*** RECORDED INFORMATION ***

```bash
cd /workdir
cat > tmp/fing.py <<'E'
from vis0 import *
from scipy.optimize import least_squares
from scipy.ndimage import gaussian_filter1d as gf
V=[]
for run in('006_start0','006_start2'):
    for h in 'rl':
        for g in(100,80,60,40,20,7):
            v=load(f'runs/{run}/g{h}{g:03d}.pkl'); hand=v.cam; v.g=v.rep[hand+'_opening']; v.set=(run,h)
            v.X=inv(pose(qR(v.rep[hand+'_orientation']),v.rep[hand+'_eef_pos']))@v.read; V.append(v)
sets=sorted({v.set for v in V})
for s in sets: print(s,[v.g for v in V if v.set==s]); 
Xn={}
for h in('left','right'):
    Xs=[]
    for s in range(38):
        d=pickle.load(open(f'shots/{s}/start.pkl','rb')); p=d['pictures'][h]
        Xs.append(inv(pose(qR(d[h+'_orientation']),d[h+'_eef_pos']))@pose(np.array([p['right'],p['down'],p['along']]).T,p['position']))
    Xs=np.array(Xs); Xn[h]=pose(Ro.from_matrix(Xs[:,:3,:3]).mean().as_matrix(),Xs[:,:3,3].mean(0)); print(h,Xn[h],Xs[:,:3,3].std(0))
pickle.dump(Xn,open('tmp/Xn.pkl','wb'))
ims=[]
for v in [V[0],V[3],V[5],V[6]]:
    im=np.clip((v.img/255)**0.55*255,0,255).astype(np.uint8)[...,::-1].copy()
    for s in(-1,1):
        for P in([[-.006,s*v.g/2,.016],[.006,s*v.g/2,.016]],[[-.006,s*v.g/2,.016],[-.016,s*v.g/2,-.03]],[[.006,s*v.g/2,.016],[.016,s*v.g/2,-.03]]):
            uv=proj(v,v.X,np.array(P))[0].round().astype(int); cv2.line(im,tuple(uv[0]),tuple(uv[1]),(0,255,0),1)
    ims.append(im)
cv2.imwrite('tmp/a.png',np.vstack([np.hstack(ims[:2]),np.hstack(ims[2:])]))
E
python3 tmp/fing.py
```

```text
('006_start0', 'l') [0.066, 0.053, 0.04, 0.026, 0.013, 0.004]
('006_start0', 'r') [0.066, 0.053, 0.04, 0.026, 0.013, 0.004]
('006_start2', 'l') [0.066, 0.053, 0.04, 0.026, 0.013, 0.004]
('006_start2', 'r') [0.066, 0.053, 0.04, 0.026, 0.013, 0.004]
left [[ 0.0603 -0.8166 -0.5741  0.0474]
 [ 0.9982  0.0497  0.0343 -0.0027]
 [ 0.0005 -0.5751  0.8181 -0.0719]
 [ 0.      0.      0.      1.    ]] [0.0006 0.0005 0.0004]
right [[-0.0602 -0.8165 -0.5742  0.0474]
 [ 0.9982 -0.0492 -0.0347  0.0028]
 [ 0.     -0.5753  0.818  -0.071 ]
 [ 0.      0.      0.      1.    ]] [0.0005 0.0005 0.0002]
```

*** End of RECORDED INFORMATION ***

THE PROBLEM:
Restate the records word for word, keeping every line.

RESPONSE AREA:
```bash
cd /workdir
cat > tmp/fing.py <<'E'
from vis0 import *
from scipy.optimize import least_squares
from scipy.ndimage import gaussian_filter1d as gf
V=[]
for run in('006_start0','006_start2'):
    for h in 'rl':
        for g in(100,80,60,40,20,7):
            v=load(f'runs/{run}/g{h}{g:03d}.pkl'); hand=v.cam; v.g=v.rep[hand+'_opening']; v.set=(run,h)
            v.X=inv(pose(qR(v.rep[hand+'_orientation']),v.rep[hand+'_eef_pos']))@v.read; V.append(v)
sets=sorted({v.set for v in V})
for s in sets: print(s,[v.g for v in V if v.set==s]); 
Xn={}
for h in('left','right'):
    Xs=[]
    for s in range(38):
        d=pickle.load(open(f'shots/{s}/start.pkl','rb')); p=d['pictures'][h]
        Xs.append(inv(pose(qR(d[h+'_orientation']),d[h+'_eef_pos']))@pose(np.array([p['right'],p['down'],p['along']]).T,p['position']))
    Xs=np.array(Xs); Xn[h]=pose(Ro.from_matrix(Xs[:,:3,:3]).mean().as_matrix(),Xs[:,:3,3].mean(0)); print(h,Xn[h],Xs[:,:3,3].std(0))
pickle.dump(Xn,open('tmp/Xn.pkl','wb'))
ims=[]
for v in [V[0],V[3],V[5],V[6]]:
    im=np.clip((v.img/255)**0.55*255,0,255).astype(np.uint8)[...,::-1].copy()
    for s in(-1,1):
        for P in([[-.006,s*v.g/2,.016],[.006,s*v.g/2,.016]],[[-.006,s*v.g/2,.016],[-.016,s*v.g/2,-.03]],[[.006,s*v.g/2,.016],[.016,s*v.g/2,-.03]]):
            uv=proj(v,v.X,np.array(P))[0].round().astype(int); cv2.line(im,tuple(uv[0]),tuple(uv[1]),(0,255,0),1)
    ims.append(im)
cv2.imwrite('tmp/a.png',np.vstack([np.hstack(ims[:2]),np.hstack(ims[2:])]))
E
python3 tmp/fing.py
```

```text
('006_start0', 'l') [0.066, 0.053, 0.04, 0.026, 0.013, 0.004]
('006_start0', 'r') [0.066, 0.053, 0.04, 0.026, 0.013, 0.004]
('006_start2', 'l') [0.066, 0.053, 0.04, 0.026, 0.013, 0.004]
('006_start2', 'r') [0.066, 0.053, 0.04, 0.026, 0.013, 0.004]
left [[ 0.0603 -0.8166 -0.5741  0.0474]
 [ 0.9982  0.0497  0.0343 -0.0027]
 [ 0.0005 -0.5751  0.8181 -0.0719]
 [ 0.      0.      0.      1.    ]] [0.0006 0.0005 0.0004]
right [[-0.0602 -0.8165 -0.5742  0.0474]
 [ 0.9982 -0.0492 -0.0347  0.0028]
 [ 0.     -0.5753  0.818  -0.071 ]
 [ 0.      0.      0.      1.    ]] [0.0005 0.0005 0.0002]
```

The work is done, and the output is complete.